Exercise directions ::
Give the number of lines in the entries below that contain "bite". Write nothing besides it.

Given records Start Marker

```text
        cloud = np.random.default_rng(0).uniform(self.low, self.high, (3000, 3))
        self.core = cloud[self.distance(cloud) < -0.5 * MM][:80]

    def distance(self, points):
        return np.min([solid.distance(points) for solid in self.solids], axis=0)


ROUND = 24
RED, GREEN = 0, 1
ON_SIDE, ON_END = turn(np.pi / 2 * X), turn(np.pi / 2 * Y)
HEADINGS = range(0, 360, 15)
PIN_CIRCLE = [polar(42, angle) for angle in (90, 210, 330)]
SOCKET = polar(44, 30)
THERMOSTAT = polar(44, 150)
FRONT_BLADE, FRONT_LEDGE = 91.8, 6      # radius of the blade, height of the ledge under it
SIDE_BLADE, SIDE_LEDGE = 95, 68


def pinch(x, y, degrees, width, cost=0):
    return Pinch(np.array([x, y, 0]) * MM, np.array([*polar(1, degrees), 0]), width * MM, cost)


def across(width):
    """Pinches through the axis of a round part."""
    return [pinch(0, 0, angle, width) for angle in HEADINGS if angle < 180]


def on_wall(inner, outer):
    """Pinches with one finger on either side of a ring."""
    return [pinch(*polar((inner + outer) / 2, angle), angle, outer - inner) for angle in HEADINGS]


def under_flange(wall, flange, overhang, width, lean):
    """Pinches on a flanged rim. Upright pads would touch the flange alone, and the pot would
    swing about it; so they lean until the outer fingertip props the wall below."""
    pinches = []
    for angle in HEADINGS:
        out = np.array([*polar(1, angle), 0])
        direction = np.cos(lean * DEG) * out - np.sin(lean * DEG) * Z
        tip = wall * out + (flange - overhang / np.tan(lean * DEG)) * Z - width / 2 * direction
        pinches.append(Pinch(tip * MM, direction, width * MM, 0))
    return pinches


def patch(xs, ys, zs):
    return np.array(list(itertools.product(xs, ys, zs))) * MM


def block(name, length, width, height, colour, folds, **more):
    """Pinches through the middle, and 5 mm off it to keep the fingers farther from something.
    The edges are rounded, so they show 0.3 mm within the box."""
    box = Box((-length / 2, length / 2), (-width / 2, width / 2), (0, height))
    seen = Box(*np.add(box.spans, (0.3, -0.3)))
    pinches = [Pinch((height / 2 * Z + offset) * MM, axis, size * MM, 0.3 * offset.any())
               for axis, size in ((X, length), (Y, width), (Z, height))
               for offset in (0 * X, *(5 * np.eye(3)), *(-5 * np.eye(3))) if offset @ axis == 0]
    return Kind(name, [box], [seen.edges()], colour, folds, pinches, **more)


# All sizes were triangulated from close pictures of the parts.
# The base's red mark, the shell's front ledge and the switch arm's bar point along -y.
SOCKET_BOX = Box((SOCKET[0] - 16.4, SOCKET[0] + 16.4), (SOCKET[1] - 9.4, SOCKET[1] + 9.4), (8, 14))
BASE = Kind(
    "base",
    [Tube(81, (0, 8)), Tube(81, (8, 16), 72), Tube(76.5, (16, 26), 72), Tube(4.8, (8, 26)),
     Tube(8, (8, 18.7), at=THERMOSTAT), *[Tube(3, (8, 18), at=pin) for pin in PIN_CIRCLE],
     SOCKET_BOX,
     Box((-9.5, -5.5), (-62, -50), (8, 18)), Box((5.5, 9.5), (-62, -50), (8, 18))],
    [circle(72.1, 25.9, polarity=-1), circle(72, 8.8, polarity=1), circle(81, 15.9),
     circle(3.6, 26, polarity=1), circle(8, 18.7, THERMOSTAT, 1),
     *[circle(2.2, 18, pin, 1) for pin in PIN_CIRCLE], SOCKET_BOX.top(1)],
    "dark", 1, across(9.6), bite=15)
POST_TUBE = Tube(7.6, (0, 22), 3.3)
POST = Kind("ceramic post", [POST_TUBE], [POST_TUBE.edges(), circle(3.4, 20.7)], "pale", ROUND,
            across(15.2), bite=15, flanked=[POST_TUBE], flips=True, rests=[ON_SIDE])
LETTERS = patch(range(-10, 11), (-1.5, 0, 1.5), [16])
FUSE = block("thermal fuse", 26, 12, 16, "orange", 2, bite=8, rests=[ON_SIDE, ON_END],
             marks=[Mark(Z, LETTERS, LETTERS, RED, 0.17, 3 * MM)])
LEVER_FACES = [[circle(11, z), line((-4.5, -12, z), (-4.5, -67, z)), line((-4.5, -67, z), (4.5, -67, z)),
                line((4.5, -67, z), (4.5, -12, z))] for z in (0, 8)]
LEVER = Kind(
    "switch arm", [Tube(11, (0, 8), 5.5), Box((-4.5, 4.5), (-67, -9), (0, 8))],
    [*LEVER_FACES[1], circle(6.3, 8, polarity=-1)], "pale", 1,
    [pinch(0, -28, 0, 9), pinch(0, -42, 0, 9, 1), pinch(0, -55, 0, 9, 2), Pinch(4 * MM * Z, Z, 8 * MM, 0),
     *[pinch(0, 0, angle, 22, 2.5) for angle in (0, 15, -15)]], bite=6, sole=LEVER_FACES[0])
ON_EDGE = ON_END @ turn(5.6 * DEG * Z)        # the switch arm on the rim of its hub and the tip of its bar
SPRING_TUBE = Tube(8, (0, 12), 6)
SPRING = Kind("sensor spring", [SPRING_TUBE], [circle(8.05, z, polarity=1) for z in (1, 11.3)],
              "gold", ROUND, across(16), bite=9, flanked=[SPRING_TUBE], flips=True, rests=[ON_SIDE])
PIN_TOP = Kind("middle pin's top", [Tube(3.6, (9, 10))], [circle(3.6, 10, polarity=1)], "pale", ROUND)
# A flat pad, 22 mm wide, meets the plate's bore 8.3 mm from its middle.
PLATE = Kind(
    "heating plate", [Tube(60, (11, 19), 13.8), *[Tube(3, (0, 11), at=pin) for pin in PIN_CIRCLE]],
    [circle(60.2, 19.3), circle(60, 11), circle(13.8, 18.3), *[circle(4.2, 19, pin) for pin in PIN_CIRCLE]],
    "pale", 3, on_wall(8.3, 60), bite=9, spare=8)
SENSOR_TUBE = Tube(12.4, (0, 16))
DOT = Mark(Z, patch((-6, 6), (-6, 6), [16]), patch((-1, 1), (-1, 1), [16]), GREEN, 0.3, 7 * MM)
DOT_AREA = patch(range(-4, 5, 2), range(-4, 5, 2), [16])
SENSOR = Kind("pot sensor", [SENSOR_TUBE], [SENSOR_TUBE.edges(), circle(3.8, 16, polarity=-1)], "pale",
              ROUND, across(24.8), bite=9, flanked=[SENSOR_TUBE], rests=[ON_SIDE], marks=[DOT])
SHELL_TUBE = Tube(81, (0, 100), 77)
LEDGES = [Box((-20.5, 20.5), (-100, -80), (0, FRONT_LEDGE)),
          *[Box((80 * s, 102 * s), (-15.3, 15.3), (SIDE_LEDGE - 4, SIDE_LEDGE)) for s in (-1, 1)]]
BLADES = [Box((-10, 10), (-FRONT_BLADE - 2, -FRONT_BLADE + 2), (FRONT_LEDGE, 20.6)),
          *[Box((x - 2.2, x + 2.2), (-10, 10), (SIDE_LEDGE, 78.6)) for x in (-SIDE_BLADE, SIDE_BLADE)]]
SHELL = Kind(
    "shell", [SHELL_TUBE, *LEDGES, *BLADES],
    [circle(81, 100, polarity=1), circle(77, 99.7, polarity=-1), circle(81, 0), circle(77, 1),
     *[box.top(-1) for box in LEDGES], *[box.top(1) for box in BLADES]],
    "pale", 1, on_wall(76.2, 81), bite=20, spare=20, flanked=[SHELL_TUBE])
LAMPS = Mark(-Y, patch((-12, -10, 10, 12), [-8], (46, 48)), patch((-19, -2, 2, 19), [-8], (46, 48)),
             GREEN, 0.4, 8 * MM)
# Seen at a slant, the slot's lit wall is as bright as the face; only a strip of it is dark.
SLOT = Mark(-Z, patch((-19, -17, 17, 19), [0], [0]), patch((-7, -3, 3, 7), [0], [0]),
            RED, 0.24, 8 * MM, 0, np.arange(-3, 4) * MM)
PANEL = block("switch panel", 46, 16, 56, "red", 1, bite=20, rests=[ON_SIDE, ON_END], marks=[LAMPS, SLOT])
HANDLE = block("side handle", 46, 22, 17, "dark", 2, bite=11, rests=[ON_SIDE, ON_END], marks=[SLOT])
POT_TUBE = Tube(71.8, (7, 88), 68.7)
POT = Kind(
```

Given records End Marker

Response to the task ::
10